За островом река разлилась вширь. Несколько плоскодонок разошлись в разные стороны, освобождая отмеченный бакенами стрежень реки для парохода. Над некоторыми лодками клубился дым и синим туманом расползался над водой. Рыбаки отгоняли от себя комаров и мошку. Одна из лодок, в которой сидели четверо здоровенных голоногих мужиков, а на корме устроился с рулевым веслом жилистый старик в холщовой рубахе, плыла всего в десятке саженей от левого борта «Гиганта». Рулевой приложил козырек ладони к глазам, прищурился и что-то весело прокричал глазеющим на него со всех трех палуб пассажирам.
Пронзительный пароходный гудок разорвал тишину. Капитан высунулся из рубки и тоже весело гаркнул в железный раструб переговорной трубы:
— Привет, Трофимыч! Шалишь понемногу?
Старик поднялся на ноги, замахал рукой.
— Много осетров наострожничал, — раздалось с парохода, — или сетями теперь ловишь?
Старик прижал руки к сердцу, затем развел их в стороны и покачал головой. Но и без этого было видно, что в лодке, кроме гребцов, ничего нет.
— Жаль, — капитан был разочарован, — думал пару спичуков, эдак пуда на четыре, купить, чтоб пассажиров ухой побаловать. — Он приложил руку к козырьку форменной фуражки. — Бывай, Трофимыч! На обратном пути, смотри, не подведи!
Лодка с рыбаками ушла за остров. Капитан короткими гудками попрощался с ними. И вновь над рекой растеклась тишина, нарушаемая плеском волн о борта парохода и шлепаньем деревянных плиц.
— Да-а, благодать-то какая! Просто божья благодать! — протянул Иван мечтательно и сдул пену, громоздившуюся маленьким сугробом над очередным бокалом с пивом. Он обвел взглядом широкий плес, последний перед тем, как река нырнет в теснину ущелья. — Жаль, что завтра уже приплываем, так бы плыл и плыл до конца отпуска, чтобы ни забот, ни хлопот… — Он вновь сдул пену и, сделав глоток из бокала, поднял взгляд на Алексея и требовательно произнес:
— Хватит нежиться! Давай рассказывай, что там с Чурбановым приключилось?

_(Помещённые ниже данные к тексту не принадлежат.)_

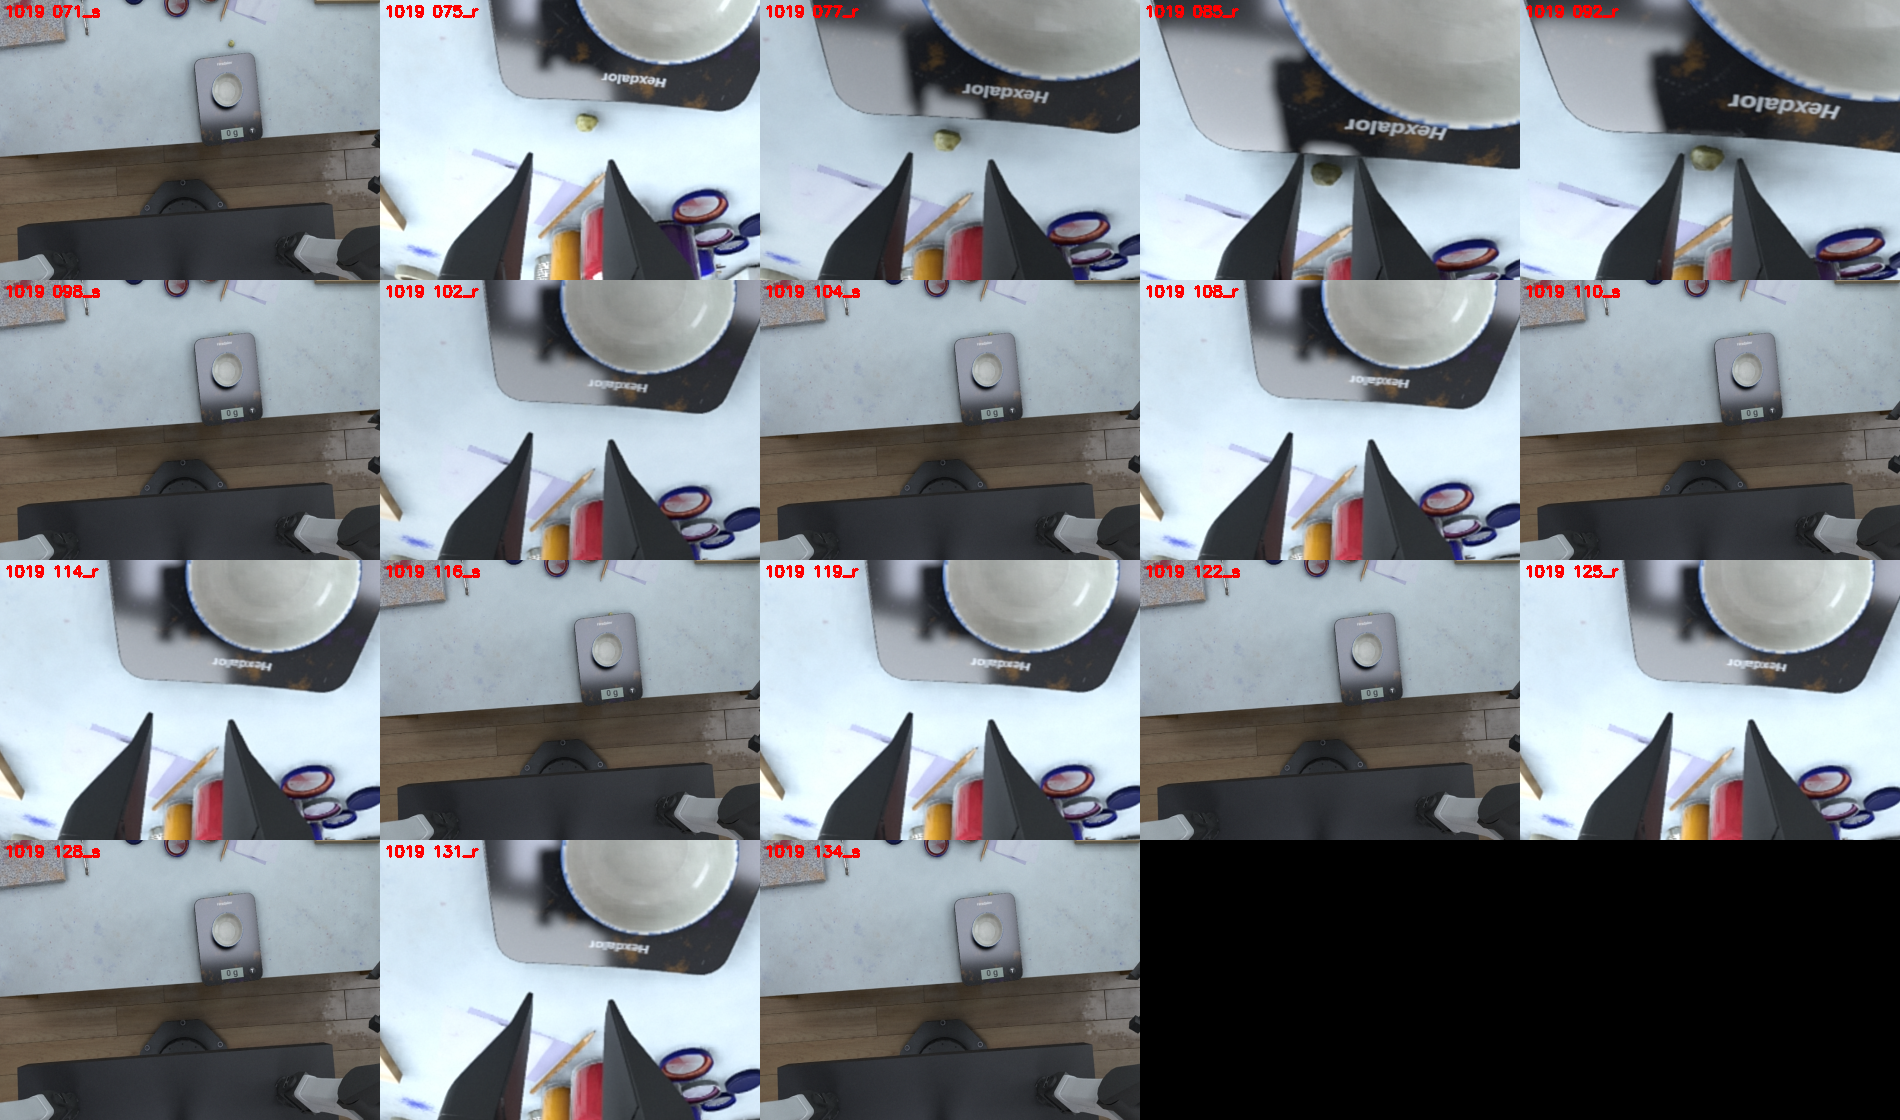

— С деталями или без? — поинтересовался Алексей лениво. С самого утра ему пришлось основательно побить ноги, выполняя задание Тартищева, поэтому от выпитого пива его слегка разморило и тянуло вздремнуть. Но он понимал, что подобный вечер еще не скоро повторится в его жизни, поэтому не спешил покинуть палубу, равно как и распространяться, по какому случаю чуть было не опоздал на пароход. Но Иван даже в состоянии меланхолии помнил прежде всего о деле и сердился, если об этом забывали другие.
— Ты мне голову не морочь, — проворчал он и отставил бокал с пивом в сторону. — Или тебе Тартищев не велел меня посвящать?
— Почему ж? — Алексей загадочно усмехнулся. — Дело просто замечательное! И нам с тобой непременно пришлось бы им заниматься, если б Ольховский его не перехватил. Так что благодари Бронислава Карловича за то, что отпуск наш продолжается.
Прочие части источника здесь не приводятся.